Страница 33 из 103
Он вырос и напрочь забыл и об этой книге, и об иллюстрации. И вот однажды, незадолго до полуночи, он оказался на одиноком полустанке, ожидая поезд. Едва часы начали бить полночь, он вспомнил, все вспомнил, словно пробудившись после долгого сна…
Под тусклым светом единственного фонаря на длинной, едва различимой в ночи платформе он увидел темную, так хорошо знакомую ему одинокую фигуру. Человек стоял, повернувшись в сторону зиявшего черным чревом туннеля. Он напряженно и выжидающе прислушивался к чему-то — точно так же, как тридцать восемь лет назад.

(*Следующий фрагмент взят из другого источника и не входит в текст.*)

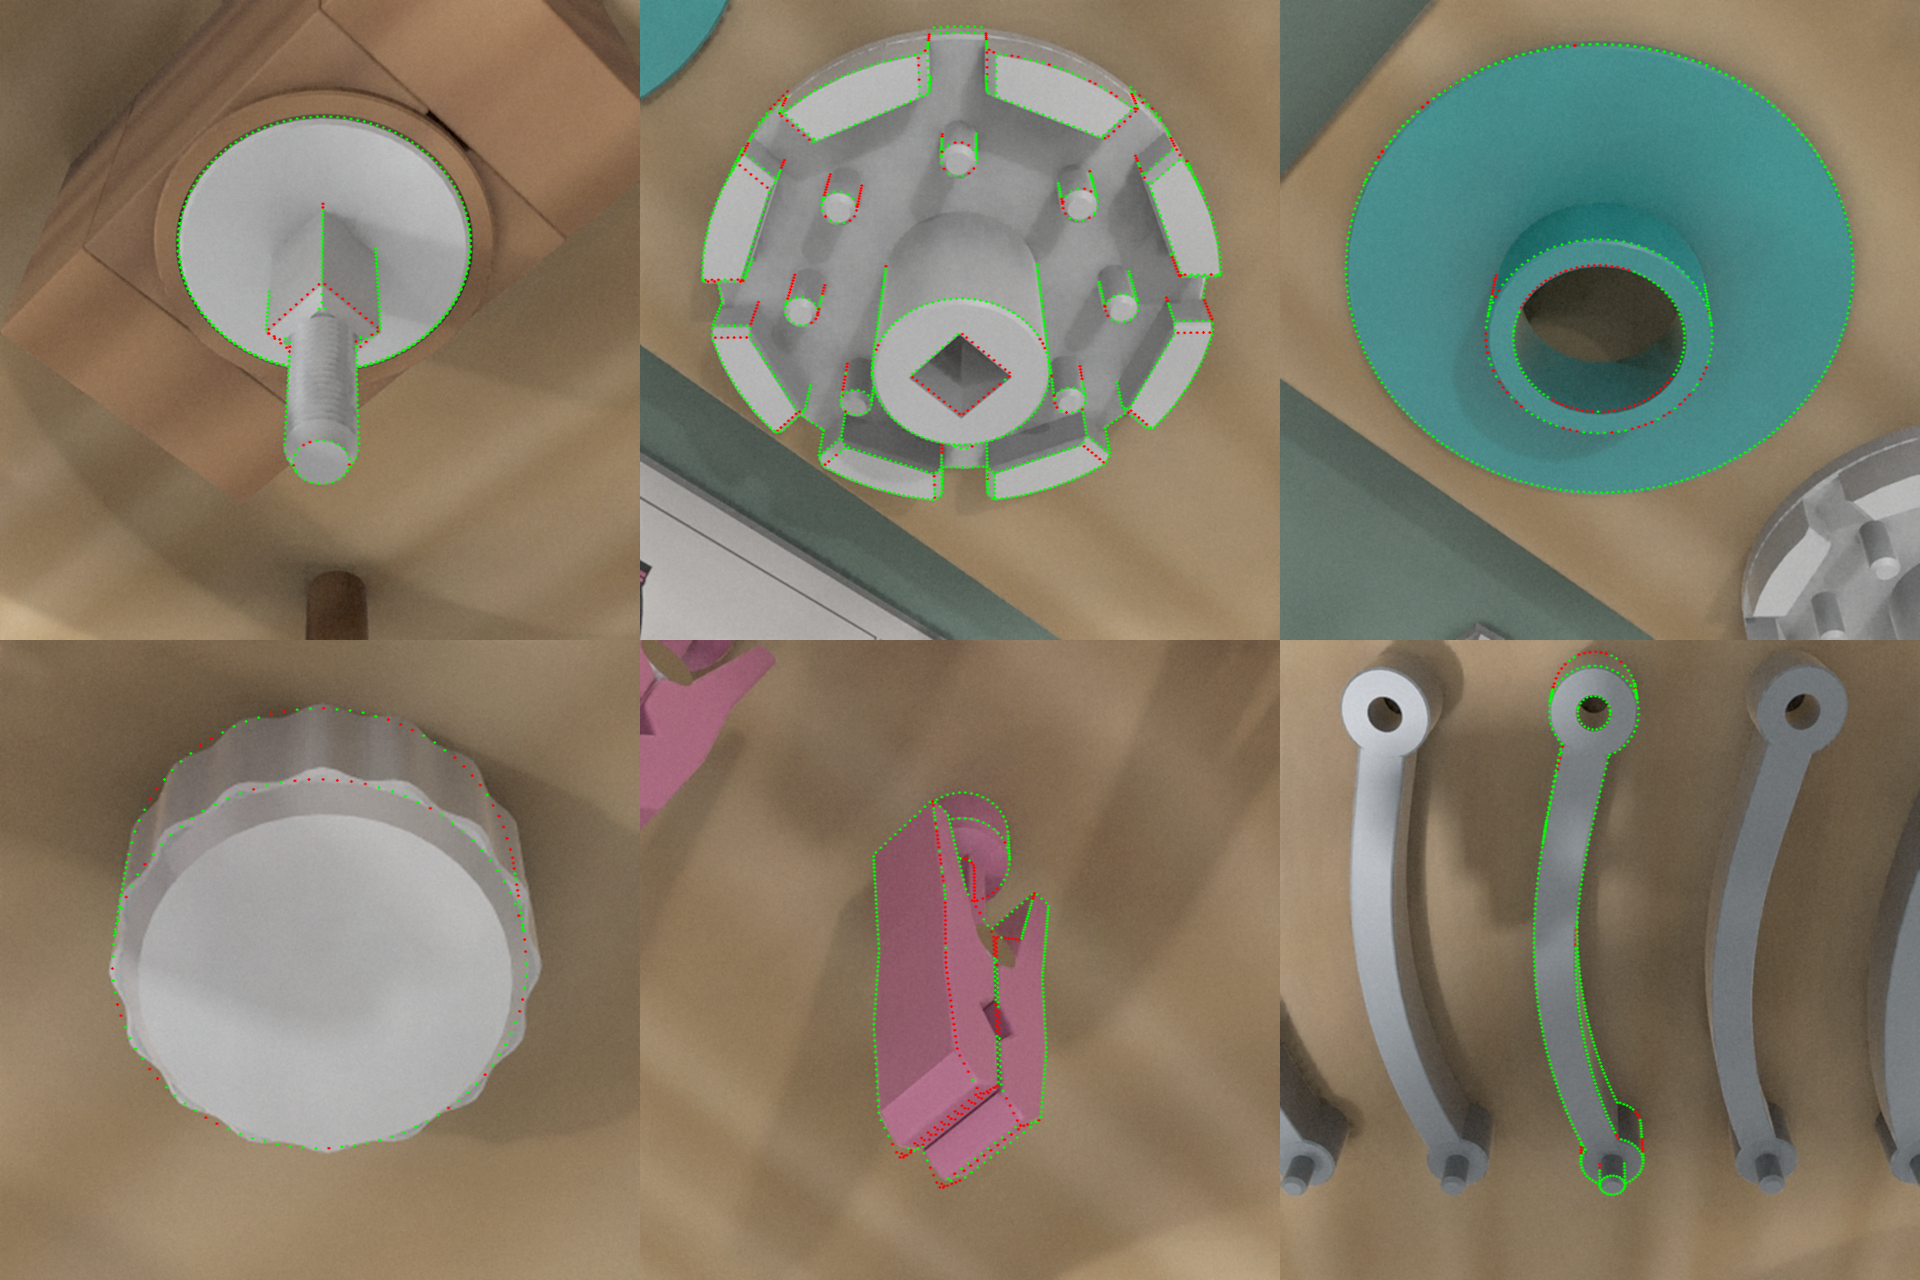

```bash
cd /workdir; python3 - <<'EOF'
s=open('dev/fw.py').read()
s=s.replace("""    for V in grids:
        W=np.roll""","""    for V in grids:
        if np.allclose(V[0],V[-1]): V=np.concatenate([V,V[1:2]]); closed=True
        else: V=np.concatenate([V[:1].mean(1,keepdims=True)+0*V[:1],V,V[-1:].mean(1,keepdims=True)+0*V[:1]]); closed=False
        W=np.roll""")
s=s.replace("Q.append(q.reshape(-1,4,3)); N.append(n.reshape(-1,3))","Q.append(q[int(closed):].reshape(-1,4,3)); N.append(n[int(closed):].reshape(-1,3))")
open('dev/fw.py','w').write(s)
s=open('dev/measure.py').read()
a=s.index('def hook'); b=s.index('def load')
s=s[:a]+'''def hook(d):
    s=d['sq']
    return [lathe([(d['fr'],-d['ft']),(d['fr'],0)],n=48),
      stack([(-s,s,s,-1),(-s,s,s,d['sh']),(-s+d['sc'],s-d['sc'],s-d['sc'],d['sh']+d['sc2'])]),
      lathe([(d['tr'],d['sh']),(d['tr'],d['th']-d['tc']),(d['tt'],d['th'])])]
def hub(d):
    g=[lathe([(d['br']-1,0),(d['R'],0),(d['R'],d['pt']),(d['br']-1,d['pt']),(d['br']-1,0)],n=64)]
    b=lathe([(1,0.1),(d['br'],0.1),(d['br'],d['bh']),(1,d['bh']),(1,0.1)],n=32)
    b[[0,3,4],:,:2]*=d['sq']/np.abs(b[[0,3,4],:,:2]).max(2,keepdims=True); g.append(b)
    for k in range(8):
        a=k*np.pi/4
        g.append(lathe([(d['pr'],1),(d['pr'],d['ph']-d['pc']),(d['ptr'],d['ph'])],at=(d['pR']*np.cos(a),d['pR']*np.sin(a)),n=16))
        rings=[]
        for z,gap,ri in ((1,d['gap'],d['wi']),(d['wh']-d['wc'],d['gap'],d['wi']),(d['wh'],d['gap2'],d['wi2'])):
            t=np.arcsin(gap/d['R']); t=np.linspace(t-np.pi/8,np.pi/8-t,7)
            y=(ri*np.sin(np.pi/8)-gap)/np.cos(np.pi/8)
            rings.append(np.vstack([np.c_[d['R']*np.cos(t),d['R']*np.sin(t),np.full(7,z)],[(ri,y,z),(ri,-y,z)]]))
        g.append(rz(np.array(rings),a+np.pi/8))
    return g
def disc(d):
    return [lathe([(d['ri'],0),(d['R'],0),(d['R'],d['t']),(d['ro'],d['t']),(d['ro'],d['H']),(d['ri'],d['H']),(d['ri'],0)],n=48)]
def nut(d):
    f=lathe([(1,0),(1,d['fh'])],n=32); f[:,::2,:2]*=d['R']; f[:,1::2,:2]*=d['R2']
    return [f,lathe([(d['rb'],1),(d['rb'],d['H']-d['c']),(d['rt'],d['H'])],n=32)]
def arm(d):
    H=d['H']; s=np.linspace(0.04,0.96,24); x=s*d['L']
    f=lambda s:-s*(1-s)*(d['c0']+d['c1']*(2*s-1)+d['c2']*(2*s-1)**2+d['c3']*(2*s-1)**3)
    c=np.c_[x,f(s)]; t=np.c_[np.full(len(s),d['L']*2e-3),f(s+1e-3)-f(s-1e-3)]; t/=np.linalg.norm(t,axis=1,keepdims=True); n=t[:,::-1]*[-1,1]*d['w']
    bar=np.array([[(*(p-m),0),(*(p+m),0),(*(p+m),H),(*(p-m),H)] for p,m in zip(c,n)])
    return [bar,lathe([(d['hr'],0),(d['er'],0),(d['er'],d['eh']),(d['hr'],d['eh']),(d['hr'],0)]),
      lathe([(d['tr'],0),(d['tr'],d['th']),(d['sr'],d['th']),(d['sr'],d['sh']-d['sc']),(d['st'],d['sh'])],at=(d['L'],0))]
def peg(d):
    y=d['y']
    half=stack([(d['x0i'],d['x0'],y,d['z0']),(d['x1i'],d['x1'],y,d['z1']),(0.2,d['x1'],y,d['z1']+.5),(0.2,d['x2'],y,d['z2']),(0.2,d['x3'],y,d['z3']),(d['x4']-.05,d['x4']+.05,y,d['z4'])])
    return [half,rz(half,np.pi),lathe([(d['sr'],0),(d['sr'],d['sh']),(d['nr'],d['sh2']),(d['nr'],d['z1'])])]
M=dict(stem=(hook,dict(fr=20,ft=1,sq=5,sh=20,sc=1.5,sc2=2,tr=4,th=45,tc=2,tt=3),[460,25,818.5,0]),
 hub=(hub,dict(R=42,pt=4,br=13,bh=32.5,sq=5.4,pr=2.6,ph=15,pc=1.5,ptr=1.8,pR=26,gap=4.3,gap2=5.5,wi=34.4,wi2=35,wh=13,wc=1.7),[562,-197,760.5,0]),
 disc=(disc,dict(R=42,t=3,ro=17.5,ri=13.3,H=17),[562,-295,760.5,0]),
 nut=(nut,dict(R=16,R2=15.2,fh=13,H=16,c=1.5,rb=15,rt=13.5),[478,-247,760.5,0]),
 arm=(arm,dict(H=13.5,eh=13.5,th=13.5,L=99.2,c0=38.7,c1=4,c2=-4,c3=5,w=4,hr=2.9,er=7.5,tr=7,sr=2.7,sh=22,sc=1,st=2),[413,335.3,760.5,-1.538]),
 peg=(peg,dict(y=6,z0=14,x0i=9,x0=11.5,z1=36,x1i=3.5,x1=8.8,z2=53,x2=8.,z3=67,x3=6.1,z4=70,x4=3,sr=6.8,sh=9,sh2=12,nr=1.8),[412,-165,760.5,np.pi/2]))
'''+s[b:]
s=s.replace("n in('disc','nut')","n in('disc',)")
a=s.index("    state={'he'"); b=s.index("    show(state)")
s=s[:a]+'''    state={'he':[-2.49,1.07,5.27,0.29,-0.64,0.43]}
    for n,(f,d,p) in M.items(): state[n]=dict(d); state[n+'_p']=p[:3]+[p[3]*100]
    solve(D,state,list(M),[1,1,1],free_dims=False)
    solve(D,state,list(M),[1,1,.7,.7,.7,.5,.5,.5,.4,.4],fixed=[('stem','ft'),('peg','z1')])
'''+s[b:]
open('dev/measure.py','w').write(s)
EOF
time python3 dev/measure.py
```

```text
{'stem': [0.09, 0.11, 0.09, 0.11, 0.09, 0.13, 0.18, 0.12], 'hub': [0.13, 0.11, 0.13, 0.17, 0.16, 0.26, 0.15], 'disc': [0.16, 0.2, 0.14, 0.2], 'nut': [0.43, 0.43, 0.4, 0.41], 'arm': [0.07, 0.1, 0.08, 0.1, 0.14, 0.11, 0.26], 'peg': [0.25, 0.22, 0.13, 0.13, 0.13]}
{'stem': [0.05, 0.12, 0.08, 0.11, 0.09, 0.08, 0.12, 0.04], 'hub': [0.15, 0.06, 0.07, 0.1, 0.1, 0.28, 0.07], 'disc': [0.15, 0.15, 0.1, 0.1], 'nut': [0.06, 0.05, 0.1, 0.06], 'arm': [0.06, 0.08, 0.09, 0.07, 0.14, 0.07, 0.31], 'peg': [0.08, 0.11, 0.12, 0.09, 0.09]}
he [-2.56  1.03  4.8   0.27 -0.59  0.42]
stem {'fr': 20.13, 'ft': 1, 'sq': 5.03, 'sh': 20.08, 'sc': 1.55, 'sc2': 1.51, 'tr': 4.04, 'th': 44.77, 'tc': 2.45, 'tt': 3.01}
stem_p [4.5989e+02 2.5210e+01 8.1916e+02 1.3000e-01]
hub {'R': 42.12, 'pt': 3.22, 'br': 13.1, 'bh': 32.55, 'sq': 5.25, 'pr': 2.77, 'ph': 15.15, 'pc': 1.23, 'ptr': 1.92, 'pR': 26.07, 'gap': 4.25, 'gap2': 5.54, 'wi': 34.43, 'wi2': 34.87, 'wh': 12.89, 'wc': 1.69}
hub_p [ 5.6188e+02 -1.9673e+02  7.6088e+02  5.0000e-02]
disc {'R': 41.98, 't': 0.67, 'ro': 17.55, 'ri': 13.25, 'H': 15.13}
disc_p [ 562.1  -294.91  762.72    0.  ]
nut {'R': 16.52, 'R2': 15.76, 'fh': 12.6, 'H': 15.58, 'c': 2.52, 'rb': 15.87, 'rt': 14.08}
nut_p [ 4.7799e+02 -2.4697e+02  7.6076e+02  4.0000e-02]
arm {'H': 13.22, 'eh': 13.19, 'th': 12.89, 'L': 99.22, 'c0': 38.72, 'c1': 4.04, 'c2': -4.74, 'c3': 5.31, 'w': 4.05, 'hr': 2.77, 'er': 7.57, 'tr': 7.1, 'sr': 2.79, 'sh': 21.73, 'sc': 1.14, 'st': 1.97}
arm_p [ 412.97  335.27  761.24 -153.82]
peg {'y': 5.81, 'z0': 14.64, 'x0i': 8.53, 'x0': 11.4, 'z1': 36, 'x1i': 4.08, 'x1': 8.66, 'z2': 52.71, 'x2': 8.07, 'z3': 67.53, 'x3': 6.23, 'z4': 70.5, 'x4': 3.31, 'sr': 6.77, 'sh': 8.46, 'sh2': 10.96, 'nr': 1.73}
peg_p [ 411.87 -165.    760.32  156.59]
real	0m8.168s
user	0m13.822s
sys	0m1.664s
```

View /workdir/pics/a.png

Однако сейчас, в отличие от детства, Мортимер не испытывал страха. Он подойдет к этому человеку и вглядится в его лицо, которое доселе было скрыто от него. Прежде чем заговорить, он извинится и заговорит, возможно воспользовавшись предлогом опоздания поезда. Для взрослого человека это совсем нетрудно. Но, сделав первый шаг, он почувствовал такое напряжение, будто ему что-то мешает. Спокойно, но, чувствуя пробудившийся неясный инстинкт былых времен, он направился к темной фигуре под фонарем, прошел мимо нее, резко обернулся, чтобы заговорить, и увидел… не вымолвив ни слова, не находя в себе сил заговорить…
Это был он сам — смотрящий на самого себя, как в кривом зеркале, вперивший взгляд в собственное побледневшее лицо, вглядывающийся в собственные глаза, живой…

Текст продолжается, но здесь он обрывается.